Annual IBB Distinguished Lecture

"Designer Nanocarriers for Cancer Therapy"
 
Paula T. Hammond, Ph.D.
Massachusetts Institute of Technology
January 24, 2023 - IBB Distinguished Lecturer
 

Since 2001, Georgia Tech's Institute for Bioengineering and Bioscience (IBB) has had the distinct honor and pleasure of hosting world-renowned speakers for the IBB Annual Distinguished Lecture. This series brings nationally and internationally recognized leaders in bioengineering and bioscience to provide their perspective on the future of biotechnology. 

2023 IBB Distinguished Lecture

Elaine Fuchs, Ph.D. - The Rockefeller University

"Stem Cells: Coping with Stress"

November 28, 2023
11:00 a.m.
Petit Biotech Building, Atrium

Elaine Fuchs, Ph.D.
Investigator, Howard Hughes Medical Institute
Rebecca C. Lancefield Professor
Robin Chemers Neustein Laboratory of Mammalian Cell Biology and Development
The Rockefeller University

About the Speaker
Elaine Fuchs is the Rebecca C. Lancefield Professor of Mammalian Cell Biology and Development at The Rockefeller University and an Investigator at the Howard Hughes Medical Institute. Her lab studies the role of skin stem cells in homeostasis and wound repair and how these processes go awry in cancer and inflammatory diseases.  
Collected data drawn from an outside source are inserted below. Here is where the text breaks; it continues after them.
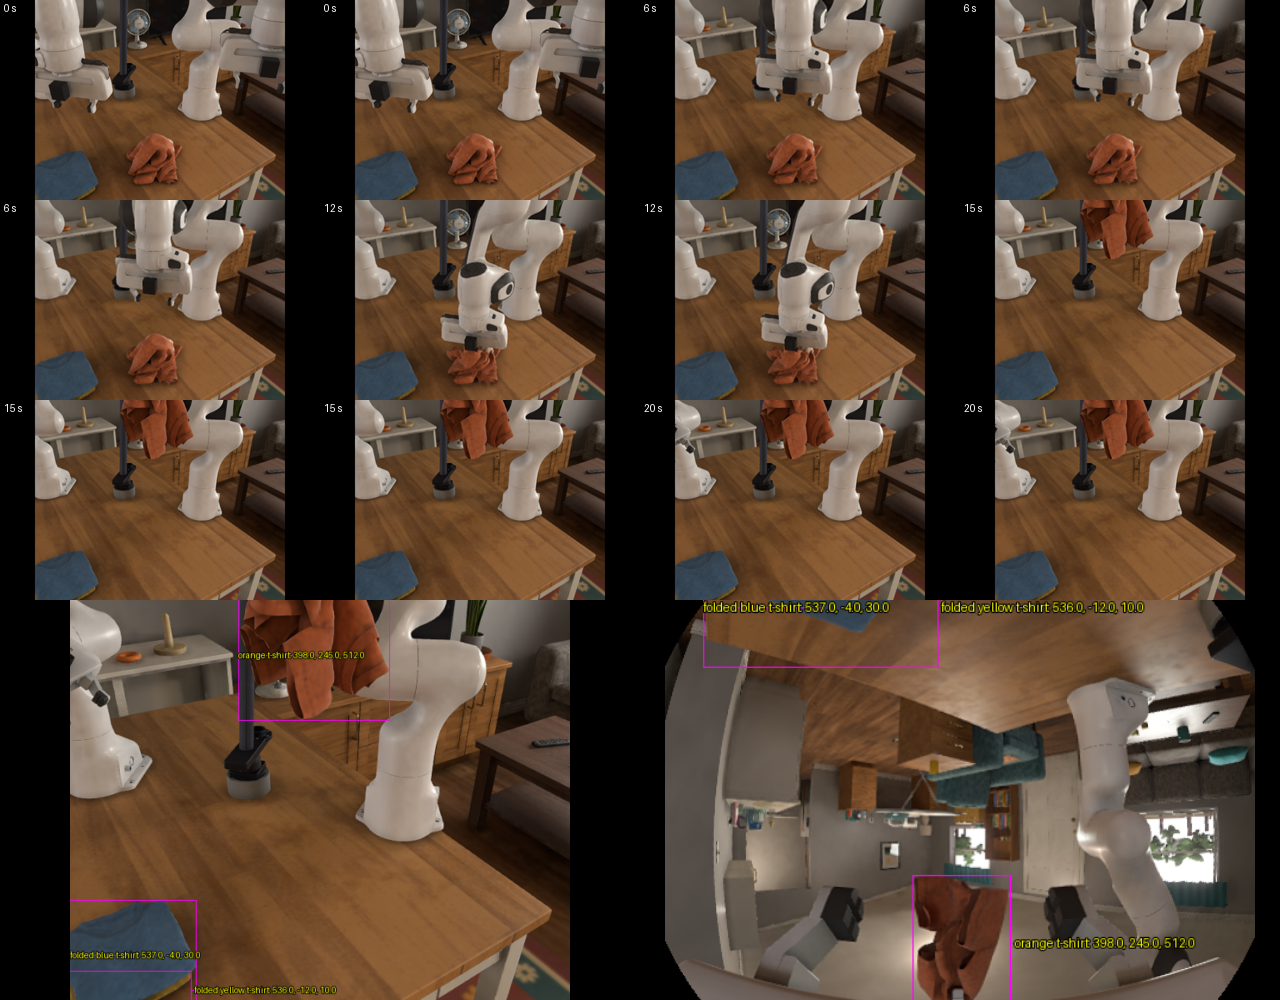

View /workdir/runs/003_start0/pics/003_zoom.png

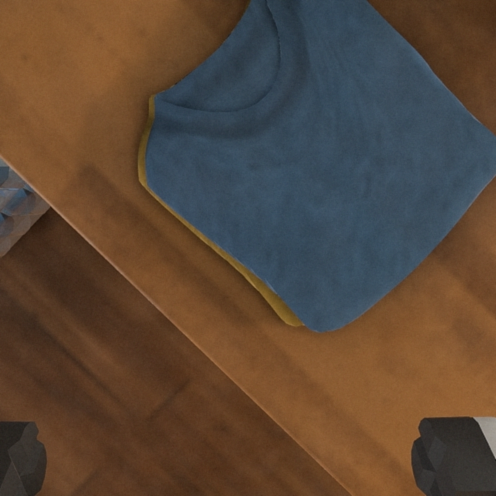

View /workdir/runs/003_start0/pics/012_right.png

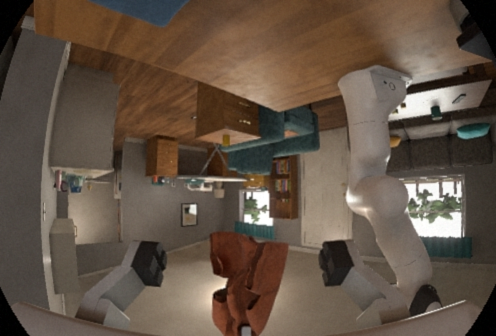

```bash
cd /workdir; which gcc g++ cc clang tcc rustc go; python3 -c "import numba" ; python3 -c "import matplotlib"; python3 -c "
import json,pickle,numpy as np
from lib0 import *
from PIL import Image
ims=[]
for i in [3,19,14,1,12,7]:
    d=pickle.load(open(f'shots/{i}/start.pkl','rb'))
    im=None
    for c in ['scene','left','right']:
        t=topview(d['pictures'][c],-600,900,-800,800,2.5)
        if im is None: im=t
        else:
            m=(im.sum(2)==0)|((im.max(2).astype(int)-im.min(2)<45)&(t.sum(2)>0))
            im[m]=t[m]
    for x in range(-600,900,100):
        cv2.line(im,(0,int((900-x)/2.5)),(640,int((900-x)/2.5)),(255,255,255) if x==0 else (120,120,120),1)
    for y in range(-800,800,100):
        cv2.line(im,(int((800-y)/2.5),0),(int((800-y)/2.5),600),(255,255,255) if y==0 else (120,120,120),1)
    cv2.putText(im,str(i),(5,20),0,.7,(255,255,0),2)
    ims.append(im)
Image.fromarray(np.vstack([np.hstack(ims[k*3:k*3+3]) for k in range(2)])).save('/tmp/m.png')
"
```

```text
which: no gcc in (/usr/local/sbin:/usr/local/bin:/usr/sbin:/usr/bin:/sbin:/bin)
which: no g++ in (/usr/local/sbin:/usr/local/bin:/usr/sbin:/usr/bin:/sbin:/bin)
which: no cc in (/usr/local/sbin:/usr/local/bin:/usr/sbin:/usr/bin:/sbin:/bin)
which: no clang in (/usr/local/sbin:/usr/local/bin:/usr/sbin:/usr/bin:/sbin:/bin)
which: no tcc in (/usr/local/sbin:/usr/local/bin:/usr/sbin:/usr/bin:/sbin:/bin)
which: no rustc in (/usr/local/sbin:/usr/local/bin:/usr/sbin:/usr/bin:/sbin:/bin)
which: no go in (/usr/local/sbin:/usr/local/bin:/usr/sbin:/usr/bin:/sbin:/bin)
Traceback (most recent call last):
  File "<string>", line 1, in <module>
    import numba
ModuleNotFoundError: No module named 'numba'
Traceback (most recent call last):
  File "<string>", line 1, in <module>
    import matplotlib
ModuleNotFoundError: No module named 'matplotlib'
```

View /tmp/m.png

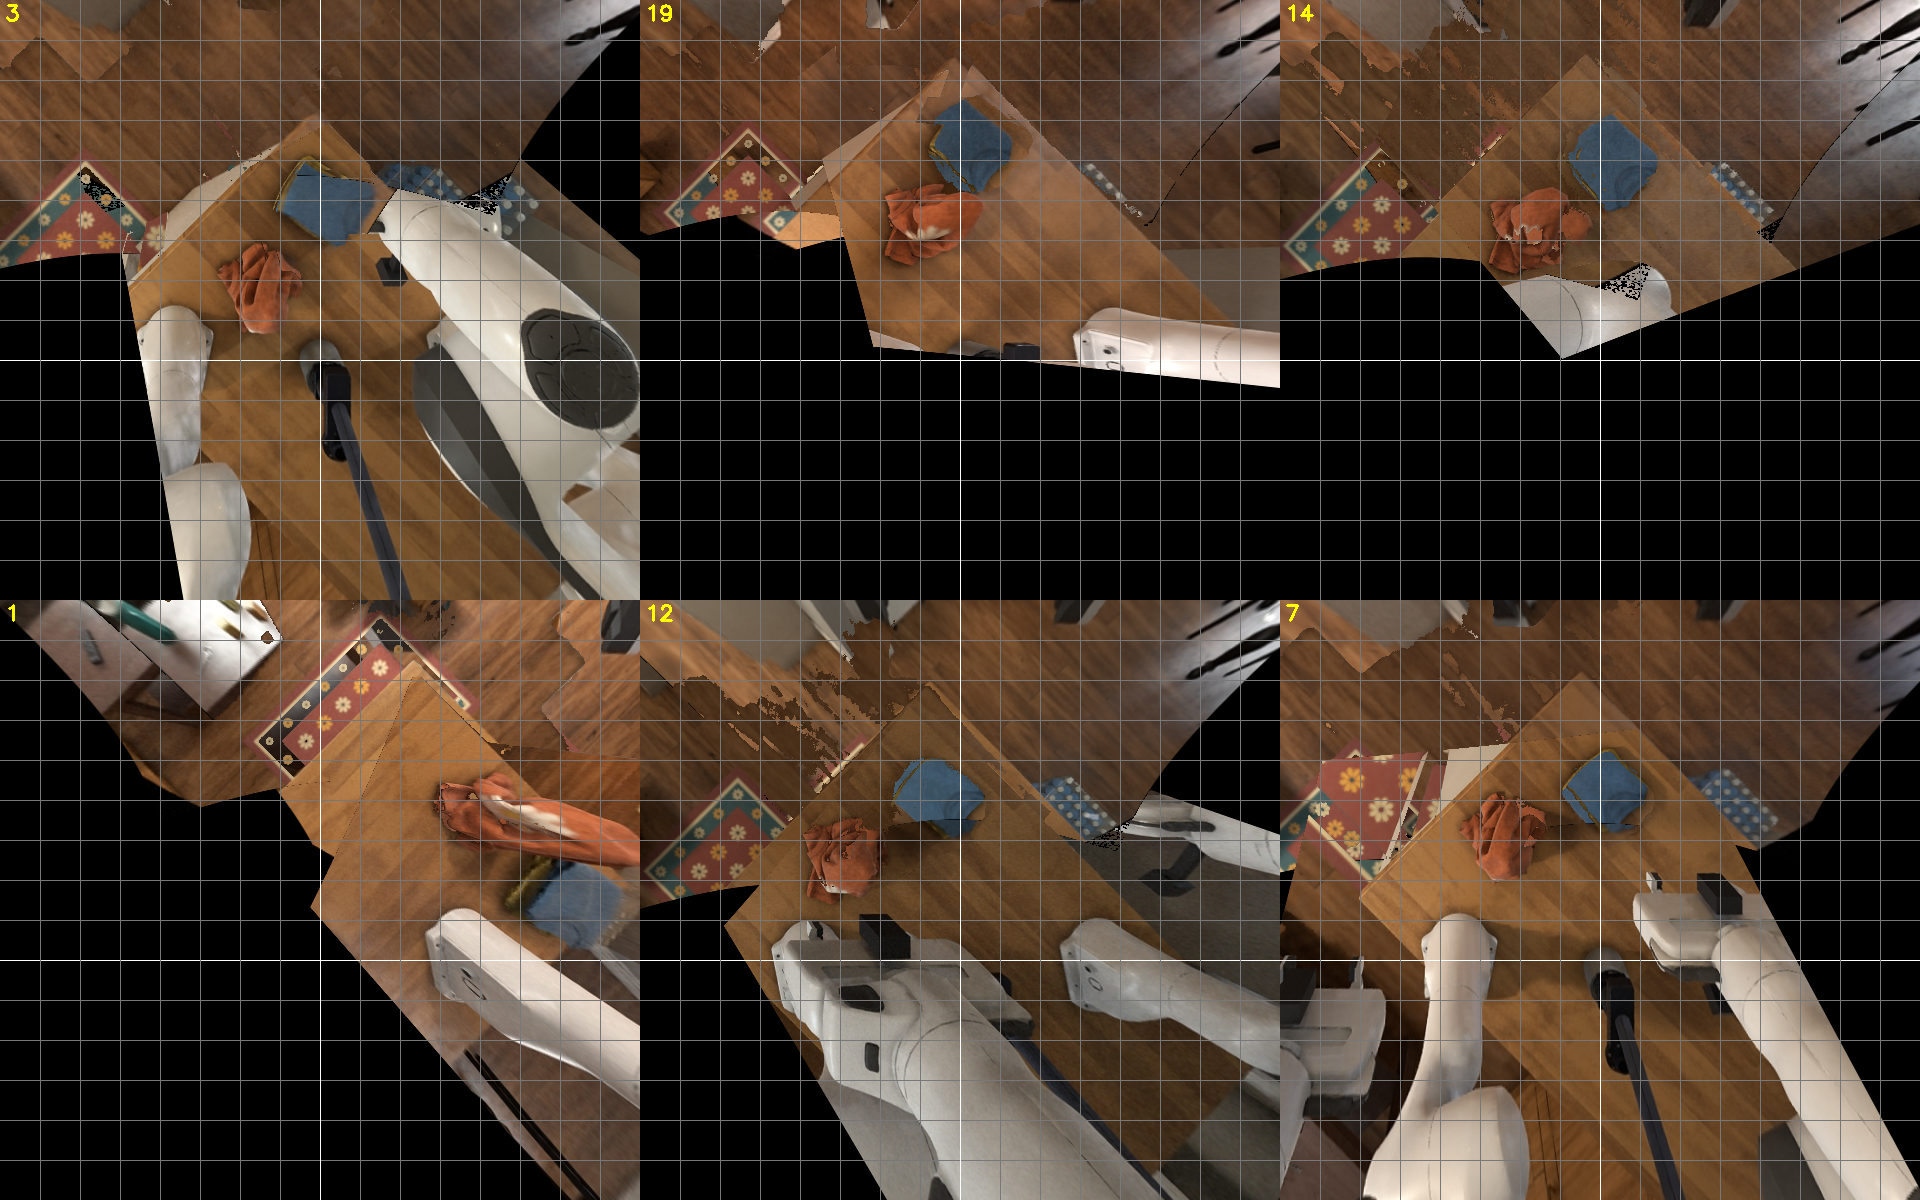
Fuchs received her B.S. in chemistry from the University of Illinois, Champaign-Urbana and her Ph.D. in biochemistry from Princeton. She studied skin biology as a post-doctoral fellow with Howard Green at the Massachusetts Institute of Technology. Fuchs was a faculty member at the University of Chicago for twenty years before joining Rockefeller University in 2002.

Fuchs’ contributions to skin and stem cell biology have been recognized through honors including the National Medal of Science in 2008, the March of Dimes Prize in 2012, and the E.B. Wilson Prize from the American Society of Cell Biology in 2015. She is a member of the National Academy of Sciences and the National Academy of Medicine.

Research
The Fuchs lab employs high throughput genomics, single cell sequencing, live imaging, cell biology, and functional approaches to unravel the pathways that balance stem cell self-renewal with tissue regeneration. Her team investigates how stem cells establish unique chromatin landscapes and programs of gene expression, and how this shifts in response to changes in their local environment. They also study the signaling pathways that must be turned on and off at the right time and place for adult skin stem cells to become activated to regenerate tissue. They seek to discover the activating signals from the neighboring cells that instruct the stem cells to make hair or repair wounds, and the inhibitory signals that tell them to stop making tissue.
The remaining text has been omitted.